A gestão de riscos também ganha relevância nesse processo. Identificar ameaças com antecedência permite que a organização se prepare para mudanças regulatórias, incidentes de segurança, crises reputacionais, descontinuidades operacionais e outros acontecimentos que podem afetar sua capacidade de prestar serviços. O risco precisa fazer parte das discussões estratégicas e das decisões de investimento, expansão e inovação. 

A liderança tem uma responsabilidade direta na construção desse ambiente. A cultura de uma organização é formada pelos comportamentos que suas lideranças estimulam, reconhecem, toleram ou corrigem. Códigos de conduta, políticas internas, treinamentos e canais de denúncia são indispensáveis, mas sua credibilidade depende da coerência entre as orientações formais e as atitudes observadas no cotidiano. 

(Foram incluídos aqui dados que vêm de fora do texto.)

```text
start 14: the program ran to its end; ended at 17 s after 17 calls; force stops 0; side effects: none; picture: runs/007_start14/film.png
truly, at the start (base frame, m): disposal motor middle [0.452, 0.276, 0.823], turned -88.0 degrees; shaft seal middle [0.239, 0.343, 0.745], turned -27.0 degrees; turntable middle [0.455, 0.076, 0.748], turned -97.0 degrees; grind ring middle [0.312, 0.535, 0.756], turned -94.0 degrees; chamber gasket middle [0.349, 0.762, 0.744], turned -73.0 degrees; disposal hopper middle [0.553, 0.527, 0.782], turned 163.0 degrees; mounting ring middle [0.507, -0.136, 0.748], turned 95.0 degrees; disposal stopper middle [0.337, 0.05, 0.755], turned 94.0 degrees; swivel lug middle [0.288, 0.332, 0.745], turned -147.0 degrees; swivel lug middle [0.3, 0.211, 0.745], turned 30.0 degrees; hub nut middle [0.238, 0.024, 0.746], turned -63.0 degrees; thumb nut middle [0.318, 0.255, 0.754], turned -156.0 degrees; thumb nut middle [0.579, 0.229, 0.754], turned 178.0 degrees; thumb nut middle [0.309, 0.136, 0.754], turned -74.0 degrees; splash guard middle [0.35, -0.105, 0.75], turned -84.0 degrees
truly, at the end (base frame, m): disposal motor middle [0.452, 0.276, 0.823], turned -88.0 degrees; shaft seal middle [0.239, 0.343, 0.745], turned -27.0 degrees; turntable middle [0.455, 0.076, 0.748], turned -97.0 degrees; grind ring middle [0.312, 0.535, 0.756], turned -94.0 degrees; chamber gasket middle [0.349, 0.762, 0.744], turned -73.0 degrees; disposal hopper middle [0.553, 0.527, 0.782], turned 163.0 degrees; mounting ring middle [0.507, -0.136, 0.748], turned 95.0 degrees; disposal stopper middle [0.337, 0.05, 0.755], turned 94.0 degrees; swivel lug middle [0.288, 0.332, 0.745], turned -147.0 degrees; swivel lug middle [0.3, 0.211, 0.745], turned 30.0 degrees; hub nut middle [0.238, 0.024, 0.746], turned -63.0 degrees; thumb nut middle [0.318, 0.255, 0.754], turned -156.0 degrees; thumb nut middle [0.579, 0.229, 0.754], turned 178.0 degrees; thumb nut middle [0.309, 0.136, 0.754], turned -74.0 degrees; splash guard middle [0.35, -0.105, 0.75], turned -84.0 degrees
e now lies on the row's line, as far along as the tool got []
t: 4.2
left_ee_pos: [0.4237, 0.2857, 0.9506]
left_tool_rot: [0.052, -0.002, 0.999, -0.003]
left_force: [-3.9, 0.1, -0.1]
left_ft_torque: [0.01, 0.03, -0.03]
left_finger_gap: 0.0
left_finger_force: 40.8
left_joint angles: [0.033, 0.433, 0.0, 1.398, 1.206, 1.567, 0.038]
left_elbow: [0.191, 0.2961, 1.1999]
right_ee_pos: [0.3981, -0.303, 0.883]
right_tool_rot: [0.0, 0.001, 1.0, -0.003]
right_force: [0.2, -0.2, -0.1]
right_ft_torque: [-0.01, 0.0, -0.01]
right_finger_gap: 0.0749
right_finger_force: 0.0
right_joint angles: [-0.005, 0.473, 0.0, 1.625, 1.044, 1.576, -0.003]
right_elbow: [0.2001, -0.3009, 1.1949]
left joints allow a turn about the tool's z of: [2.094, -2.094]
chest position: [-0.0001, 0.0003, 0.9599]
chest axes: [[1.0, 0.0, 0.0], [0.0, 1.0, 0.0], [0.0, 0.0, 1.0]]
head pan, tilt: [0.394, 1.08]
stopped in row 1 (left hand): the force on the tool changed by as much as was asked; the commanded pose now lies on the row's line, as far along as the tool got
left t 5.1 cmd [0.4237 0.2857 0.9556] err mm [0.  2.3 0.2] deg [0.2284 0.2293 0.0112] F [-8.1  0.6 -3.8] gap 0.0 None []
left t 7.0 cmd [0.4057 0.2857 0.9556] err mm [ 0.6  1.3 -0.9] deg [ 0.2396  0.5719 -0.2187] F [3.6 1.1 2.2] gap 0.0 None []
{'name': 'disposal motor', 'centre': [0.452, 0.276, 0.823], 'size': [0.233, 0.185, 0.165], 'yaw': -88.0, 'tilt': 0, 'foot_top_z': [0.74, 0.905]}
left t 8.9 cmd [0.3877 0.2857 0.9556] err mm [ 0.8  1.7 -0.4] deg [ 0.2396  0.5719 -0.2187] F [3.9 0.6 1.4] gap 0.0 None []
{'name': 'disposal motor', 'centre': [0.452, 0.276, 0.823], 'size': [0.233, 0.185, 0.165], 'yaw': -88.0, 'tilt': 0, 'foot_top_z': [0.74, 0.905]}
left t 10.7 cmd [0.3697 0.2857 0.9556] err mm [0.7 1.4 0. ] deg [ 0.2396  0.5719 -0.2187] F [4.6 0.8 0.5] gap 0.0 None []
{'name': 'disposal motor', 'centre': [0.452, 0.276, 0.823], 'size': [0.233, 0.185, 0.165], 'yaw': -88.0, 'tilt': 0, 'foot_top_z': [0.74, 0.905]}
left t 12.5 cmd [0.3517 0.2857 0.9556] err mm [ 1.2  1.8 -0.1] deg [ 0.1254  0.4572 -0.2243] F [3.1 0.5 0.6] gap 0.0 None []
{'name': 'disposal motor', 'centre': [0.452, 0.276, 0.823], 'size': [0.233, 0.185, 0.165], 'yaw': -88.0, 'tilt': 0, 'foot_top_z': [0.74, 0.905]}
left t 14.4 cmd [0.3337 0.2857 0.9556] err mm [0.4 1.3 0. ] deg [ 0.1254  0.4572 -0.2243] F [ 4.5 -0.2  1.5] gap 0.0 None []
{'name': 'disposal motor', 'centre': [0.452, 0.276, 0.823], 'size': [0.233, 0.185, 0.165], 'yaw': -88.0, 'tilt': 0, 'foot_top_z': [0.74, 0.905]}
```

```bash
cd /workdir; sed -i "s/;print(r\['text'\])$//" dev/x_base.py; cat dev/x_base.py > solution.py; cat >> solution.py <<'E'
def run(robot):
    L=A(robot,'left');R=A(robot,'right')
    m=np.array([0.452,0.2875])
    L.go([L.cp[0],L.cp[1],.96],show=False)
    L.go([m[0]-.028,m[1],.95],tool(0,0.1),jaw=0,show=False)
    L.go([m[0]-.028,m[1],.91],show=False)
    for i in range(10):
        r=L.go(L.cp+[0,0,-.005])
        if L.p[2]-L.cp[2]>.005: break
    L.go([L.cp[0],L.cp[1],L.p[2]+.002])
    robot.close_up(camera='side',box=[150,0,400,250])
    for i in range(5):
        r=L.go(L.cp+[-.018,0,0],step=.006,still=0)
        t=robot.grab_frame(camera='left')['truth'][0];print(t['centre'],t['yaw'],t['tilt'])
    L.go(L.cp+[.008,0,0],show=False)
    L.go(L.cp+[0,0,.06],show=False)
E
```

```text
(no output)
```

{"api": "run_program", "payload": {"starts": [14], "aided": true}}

Quando profissionais encontram segurança para comunicar dúvidas e inadequações, os problemas podem ser identificados antes de ganhar proporções maiores. Quando as respostas são consistentes e os critérios são conhecidos, a integridade deixa de ficar restrita aos documentos e passa a orientar a rotina. 

Essa coerência também influencia a reputação. Na medicina diagnóstica, a confiança é construída na qualidade dos resultados, na confidencialidade das informações, na segurança dos processos e na transparência das relações. Ela pode levar anos para se consolidar e ser comprometida por uma única decisão conduzida sem os cuidados necessários. 

A reputação, portanto, deve ser compreendida como um ativo estratégico. Ela interfere na relação com pacientes, profissionais, parceiros, órgãos públicos e reguladores. Também influencia a capacidade de atrair talentos, estabelecer parcerias, incorporar inovações e manter relações duradouras. 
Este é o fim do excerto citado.